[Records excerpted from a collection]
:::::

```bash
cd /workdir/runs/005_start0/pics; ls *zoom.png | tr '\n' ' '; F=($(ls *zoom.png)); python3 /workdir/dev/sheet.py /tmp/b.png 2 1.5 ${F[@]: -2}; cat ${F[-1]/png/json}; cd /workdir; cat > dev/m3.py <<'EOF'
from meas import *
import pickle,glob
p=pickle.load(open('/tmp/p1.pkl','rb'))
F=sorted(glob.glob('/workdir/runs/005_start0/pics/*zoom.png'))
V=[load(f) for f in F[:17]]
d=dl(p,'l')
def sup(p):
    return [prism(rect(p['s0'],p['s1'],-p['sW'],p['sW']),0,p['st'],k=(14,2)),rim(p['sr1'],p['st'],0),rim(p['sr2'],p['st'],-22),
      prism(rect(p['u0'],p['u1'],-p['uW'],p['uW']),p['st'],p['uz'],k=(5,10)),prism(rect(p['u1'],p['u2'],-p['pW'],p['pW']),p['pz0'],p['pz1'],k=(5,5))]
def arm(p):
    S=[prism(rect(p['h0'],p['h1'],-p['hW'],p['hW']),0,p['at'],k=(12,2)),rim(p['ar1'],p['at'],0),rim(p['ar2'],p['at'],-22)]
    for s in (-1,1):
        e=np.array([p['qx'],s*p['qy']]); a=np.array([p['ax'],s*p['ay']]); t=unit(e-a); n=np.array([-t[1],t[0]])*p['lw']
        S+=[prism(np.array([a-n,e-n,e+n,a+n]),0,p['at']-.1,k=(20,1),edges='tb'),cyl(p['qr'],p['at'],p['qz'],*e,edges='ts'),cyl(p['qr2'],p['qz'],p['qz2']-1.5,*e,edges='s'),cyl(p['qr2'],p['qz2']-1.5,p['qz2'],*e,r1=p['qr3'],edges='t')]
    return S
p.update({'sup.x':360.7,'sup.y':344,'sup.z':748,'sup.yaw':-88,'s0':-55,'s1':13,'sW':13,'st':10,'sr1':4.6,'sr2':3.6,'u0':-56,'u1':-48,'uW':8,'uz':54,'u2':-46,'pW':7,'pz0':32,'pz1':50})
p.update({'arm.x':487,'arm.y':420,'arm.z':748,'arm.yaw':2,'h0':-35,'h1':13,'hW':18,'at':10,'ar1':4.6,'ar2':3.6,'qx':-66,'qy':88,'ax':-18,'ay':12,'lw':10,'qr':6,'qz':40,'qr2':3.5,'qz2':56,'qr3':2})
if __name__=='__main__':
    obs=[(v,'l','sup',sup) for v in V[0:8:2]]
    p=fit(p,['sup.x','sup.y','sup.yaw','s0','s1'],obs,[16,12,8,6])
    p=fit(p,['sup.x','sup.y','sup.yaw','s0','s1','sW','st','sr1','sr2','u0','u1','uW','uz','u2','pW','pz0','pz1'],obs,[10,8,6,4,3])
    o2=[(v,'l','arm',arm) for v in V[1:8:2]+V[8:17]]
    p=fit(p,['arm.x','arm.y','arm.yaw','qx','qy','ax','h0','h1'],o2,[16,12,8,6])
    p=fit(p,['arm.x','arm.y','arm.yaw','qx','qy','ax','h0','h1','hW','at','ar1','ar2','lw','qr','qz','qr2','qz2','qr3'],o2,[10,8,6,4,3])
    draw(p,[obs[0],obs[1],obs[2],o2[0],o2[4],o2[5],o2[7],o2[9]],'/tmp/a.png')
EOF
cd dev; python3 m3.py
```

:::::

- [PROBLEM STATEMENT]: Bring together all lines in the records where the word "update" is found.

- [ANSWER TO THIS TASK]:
p.update({'sup.x':360.7,'sup.y':344,'sup.z':748,'sup.yaw':-88,'s0':-55,'s1':13,'sW':13,'st':10,'sr1':4.6,'sr2':3.6,'u0':-56,'u1':-48,'uW':8,'uz':54,'u2':-46,'pW':7,'pz0':32,'pz1':50})
p.update({'arm.x':487,'arm.y':420,'arm.z':748,'arm.yaw':2,'h0':-35,'h1':13,'hW':18,'at':10,'ar1':4.6,'ar2':3.6,'qx':-66,'qy':88,'ax':-18,'ay':12,'lw':10,'qr':6,'qz':40,'qr2':3.5,'qz2':56,'qr3':2})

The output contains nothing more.